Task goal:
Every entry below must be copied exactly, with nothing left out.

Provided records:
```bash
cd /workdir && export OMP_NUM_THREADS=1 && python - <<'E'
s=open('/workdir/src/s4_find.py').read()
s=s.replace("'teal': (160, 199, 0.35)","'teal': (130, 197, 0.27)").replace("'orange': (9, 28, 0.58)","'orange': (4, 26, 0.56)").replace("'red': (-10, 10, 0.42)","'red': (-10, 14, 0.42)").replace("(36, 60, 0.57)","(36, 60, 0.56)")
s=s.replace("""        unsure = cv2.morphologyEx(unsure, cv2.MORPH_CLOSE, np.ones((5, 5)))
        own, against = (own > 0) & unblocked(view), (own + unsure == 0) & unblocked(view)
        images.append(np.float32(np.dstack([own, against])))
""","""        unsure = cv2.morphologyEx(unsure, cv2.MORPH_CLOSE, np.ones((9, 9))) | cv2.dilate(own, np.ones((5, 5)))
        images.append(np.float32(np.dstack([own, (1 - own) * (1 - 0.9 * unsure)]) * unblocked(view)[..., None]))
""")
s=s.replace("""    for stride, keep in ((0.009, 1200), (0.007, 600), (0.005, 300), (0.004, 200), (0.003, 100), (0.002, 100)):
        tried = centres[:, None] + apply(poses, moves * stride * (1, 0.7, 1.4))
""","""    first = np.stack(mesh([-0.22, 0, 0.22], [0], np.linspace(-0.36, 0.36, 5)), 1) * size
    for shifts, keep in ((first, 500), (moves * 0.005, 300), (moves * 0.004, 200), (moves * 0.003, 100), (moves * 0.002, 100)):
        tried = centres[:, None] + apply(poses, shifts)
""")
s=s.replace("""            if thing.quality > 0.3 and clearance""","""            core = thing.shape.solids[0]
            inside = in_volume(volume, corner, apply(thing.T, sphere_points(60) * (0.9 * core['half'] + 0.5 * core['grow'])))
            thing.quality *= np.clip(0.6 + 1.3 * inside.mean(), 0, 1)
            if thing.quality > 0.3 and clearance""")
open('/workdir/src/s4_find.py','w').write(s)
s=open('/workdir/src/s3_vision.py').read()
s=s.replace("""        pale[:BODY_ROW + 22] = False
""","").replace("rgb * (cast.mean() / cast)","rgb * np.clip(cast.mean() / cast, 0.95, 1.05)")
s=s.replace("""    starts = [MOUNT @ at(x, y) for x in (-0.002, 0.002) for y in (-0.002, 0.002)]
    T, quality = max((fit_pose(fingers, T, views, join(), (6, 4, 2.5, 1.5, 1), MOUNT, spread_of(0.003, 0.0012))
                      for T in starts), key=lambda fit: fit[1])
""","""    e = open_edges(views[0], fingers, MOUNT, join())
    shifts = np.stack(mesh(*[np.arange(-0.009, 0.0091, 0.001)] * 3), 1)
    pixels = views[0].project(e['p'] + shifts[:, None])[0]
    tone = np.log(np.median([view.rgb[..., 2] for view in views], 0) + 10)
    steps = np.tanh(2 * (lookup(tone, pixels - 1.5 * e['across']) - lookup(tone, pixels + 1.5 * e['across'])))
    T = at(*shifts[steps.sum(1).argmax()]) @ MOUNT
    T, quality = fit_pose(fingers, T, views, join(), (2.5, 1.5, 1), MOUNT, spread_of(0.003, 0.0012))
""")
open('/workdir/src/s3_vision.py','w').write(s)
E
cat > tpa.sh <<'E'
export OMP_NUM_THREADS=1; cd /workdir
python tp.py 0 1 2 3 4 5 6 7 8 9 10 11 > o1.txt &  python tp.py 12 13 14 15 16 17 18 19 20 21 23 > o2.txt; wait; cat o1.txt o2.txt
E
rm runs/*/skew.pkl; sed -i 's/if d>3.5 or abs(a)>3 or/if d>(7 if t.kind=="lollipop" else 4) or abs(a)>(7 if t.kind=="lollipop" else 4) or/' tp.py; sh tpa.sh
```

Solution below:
```bash
cd /workdir && export OMP_NUM_THREADS=1 && python - <<'E'
s=open('/workdir/src/s4_find.py').read()
s=s.replace("'teal': (160, 199, 0.35)","'teal': (130, 197, 0.27)").replace("'orange': (9, 28, 0.58)","'orange': (4, 26, 0.56)").replace("'red': (-10, 10, 0.42)","'red': (-10, 14, 0.42)").replace("(36, 60, 0.57)","(36, 60, 0.56)")
s=s.replace("""        unsure = cv2.morphologyEx(unsure, cv2.MORPH_CLOSE, np.ones((5, 5)))
        own, against = (own > 0) & unblocked(view), (own + unsure == 0) & unblocked(view)
        images.append(np.float32(np.dstack([own, against])))
""","""        unsure = cv2.morphologyEx(unsure, cv2.MORPH_CLOSE, np.ones((9, 9))) | cv2.dilate(own, np.ones((5, 5)))
        images.append(np.float32(np.dstack([own, (1 - own) * (1 - 0.9 * unsure)]) * unblocked(view)[..., None]))
""")
s=s.replace("""    for stride, keep in ((0.009, 1200), (0.007, 600), (0.005, 300), (0.004, 200), (0.003, 100), (0.002, 100)):
        tried = centres[:, None] + apply(poses, moves * stride * (1, 0.7, 1.4))
""","""    first = np.stack(mesh([-0.22, 0, 0.22], [0], np.linspace(-0.36, 0.36, 5)), 1) * size
    for shifts, keep in ((first, 500), (moves * 0.005, 300), (moves * 0.004, 200), (moves * 0.003, 100), (moves * 0.002, 100)):
        tried = centres[:, None] + apply(poses, shifts)
""")
s=s.replace("""            if thing.quality > 0.3 and clearance""","""            core = thing.shape.solids[0]
            inside = in_volume(volume, corner, apply(thing.T, sphere_points(60) * (0.9 * core['half'] + 0.5 * core['grow'])))
            thing.quality *= np.clip(0.6 + 1.3 * inside.mean(), 0, 1)
            if thing.quality > 0.3 and clearance""")
open('/workdir/src/s4_find.py','w').write(s)
s=open('/workdir/src/s3_vision.py').read()
s=s.replace("""        pale[:BODY_ROW + 22] = False
""","").replace("rgb * (cast.mean() / cast)","rgb * np.clip(cast.mean() / cast, 0.95, 1.05)")
s=s.replace("""    starts = [MOUNT @ at(x, y) for x in (-0.002, 0.002) for y in (-0.002, 0.002)]
    T, quality = max((fit_pose(fingers, T, views, join(), (6, 4, 2.5, 1.5, 1), MOUNT, spread_of(0.003, 0.0012))
                      for T in starts), key=lambda fit: fit[1])
""","""    e = open_edges(views[0], fingers, MOUNT, join())
    shifts = np.stack(mesh(*[np.arange(-0.009, 0.0091, 0.001)] * 3), 1)
    pixels = views[0].project(e['p'] + shifts[:, None])[0]
    tone = np.log(np.median([view.rgb[..., 2] for view in views], 0) + 10)
    steps = np.tanh(2 * (lookup(tone, pixels - 1.5 * e['across']) - lookup(tone, pixels + 1.5 * e['across'])))
    T = at(*shifts[steps.sum(1).argmax()]) @ MOUNT
    T, quality = fit_pose(fingers, T, views, join(), (2.5, 1.5, 1), MOUNT, spread_of(0.003, 0.0012))
""")
open('/workdir/src/s3_vision.py','w').write(s)
E
cat > tpa.sh <<'E'
export OMP_NUM_THREADS=1; cd /workdir
python tp.py 0 1 2 3 4 5 6 7 8 9 10 11 > o1.txt &  python tp.py 12 13 14 15 16 17 18 19 20 21 23 > o2.txt; wait; cat o1.txt o2.txt
E
rm runs/*/skew.pkl; sed -i 's/if d>3.5 or abs(a)>3 or/if d>(7 if t.kind=="lollipop" else 4) or abs(a)>(7 if t.kind=="lollipop" else 4) or/' tp.py; sh tpa.sh
```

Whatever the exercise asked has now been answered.